Maxima of branching random walks with piecewise constant variance

TL;DR

This paper analyzes the maximum of branching random walks with piecewise constant variance, extending previous Gaussian results and providing a more robust proof approach that highlights how variance profiles affect asymptotic behavior.

Contribution

It introduces a new, simplified proof method for BRWs with piecewise constant variance, extending Gaussian case results and clarifying the influence of variance profiles.

Findings

Asymptotics of the maximum are derived with an OP(1) error.

Variance profile significantly influences the leading order and correction terms.

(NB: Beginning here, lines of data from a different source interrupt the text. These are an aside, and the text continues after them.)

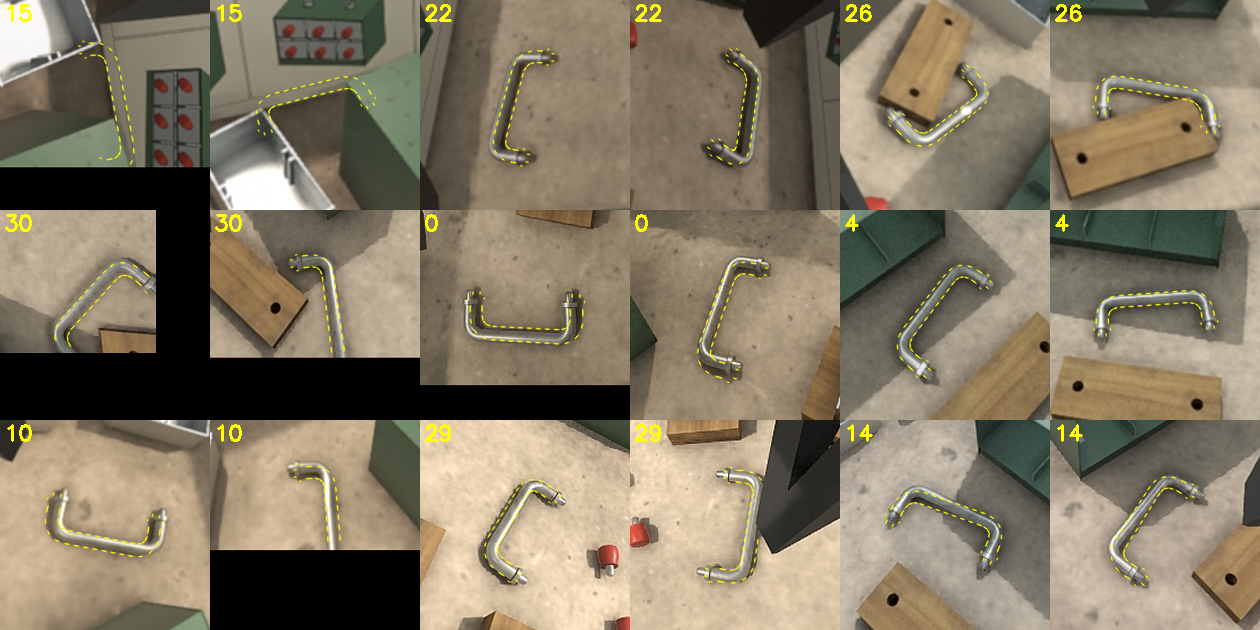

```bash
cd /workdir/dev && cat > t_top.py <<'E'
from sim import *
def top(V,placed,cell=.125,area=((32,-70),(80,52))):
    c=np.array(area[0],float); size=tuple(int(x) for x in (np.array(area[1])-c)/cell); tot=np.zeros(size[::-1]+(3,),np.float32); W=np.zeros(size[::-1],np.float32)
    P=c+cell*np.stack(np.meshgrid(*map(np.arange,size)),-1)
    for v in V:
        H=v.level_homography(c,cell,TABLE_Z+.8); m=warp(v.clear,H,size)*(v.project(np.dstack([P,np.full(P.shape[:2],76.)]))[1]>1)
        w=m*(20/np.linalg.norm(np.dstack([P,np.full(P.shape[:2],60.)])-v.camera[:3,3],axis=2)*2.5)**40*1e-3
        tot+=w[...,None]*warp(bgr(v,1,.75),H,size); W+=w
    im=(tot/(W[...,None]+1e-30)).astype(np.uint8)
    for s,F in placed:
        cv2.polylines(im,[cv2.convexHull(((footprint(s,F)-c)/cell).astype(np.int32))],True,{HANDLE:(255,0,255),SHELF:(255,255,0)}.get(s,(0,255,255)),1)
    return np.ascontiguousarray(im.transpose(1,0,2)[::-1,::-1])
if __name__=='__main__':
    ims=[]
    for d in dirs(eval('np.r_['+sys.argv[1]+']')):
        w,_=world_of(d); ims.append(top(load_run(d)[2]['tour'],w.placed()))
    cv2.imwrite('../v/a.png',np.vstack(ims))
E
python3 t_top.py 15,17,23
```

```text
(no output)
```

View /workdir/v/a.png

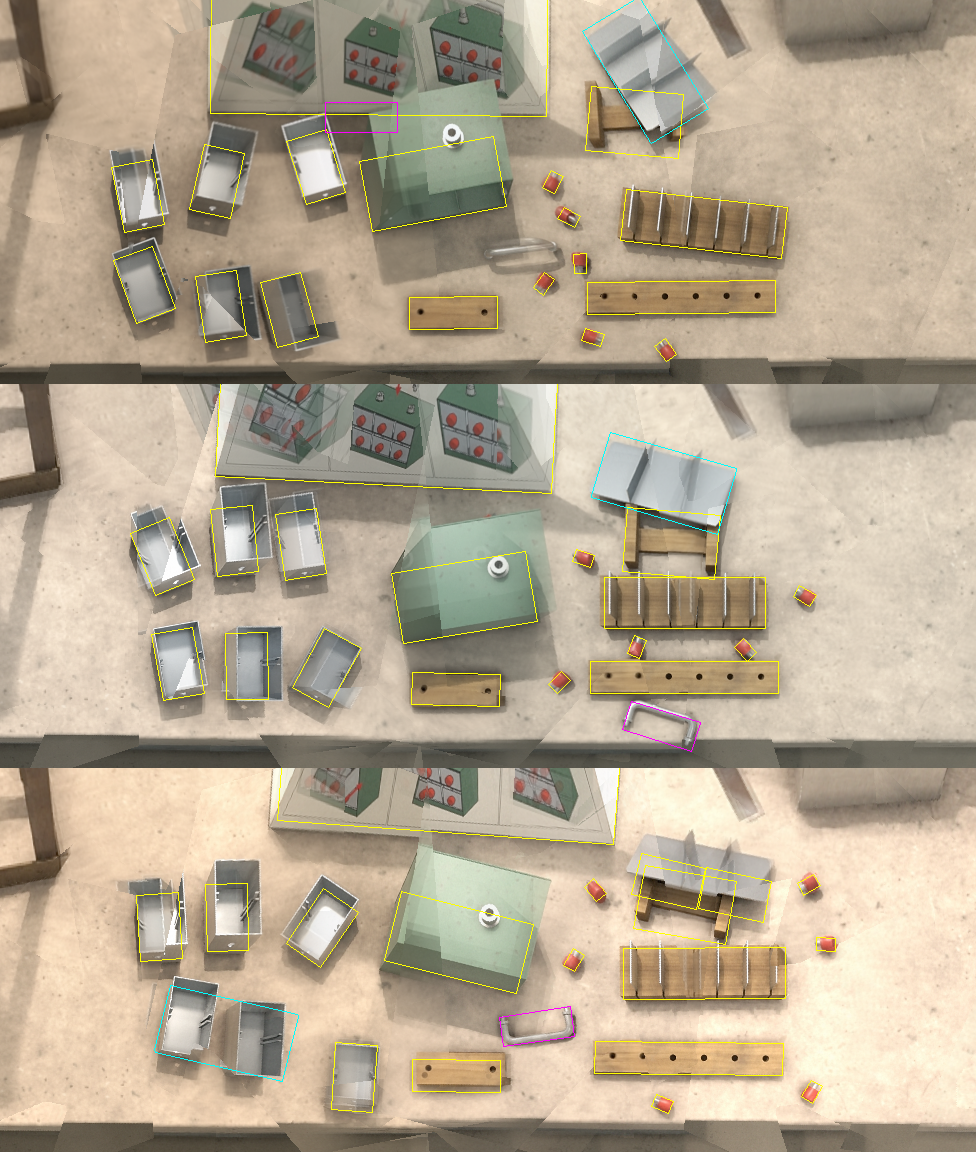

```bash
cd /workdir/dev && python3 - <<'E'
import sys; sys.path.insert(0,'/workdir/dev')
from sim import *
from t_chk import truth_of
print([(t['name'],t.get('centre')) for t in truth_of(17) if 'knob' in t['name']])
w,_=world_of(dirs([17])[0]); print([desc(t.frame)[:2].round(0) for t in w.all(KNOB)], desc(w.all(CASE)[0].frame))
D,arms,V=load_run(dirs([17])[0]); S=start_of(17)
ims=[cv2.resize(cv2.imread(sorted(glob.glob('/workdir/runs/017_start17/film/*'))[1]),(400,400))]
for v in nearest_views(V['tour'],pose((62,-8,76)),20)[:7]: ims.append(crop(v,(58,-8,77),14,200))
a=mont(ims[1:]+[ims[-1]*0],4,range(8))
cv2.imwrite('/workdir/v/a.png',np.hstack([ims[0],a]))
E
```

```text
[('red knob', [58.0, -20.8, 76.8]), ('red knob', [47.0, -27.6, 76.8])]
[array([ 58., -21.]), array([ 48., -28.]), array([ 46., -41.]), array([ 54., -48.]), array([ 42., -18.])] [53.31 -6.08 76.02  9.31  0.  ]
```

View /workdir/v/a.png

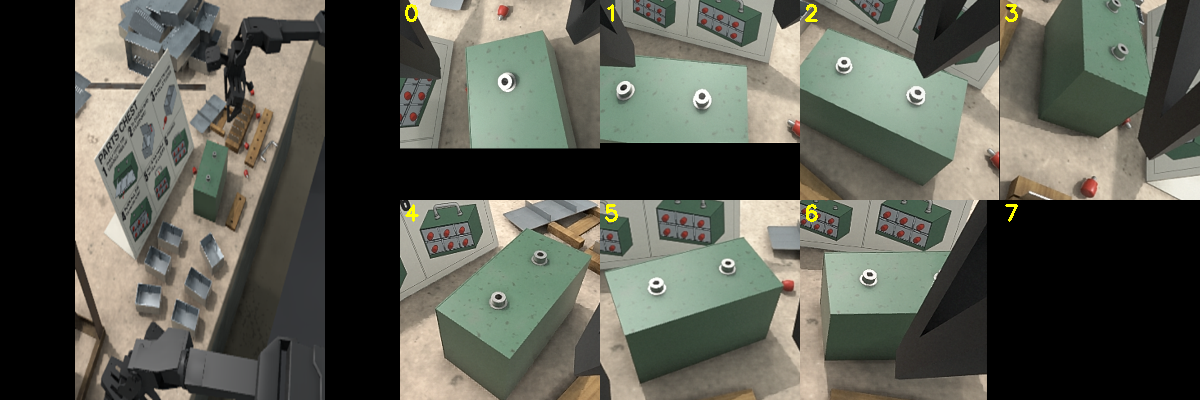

The proof approach is more robust and easier to understand than previous methods.

Abstract

This article extends the results of Fang & Zeitouni (2012a) on branching random walks (BRWs) with Gaussian increments in time inhomogeneous environments. We treat the case where the variance of the increments changes a finite number of times at different scales in [0,1] under a slight restriction. We find the asymptotics of the maximum up to an OP(1) error and show how the profile of the variance influences the leading order and the logarithmic correction term. A more general result was independently obtained by Mallein (2015b) when the law of the increments is not necessarily Gaussian. However, the proof we present here generalizes the approach of Fang & Zeitouni (2012a) instead of using the spinal decomposition of the BRW. As such, the proof is easier to understand and more robust in the presence of an approximate branching structure.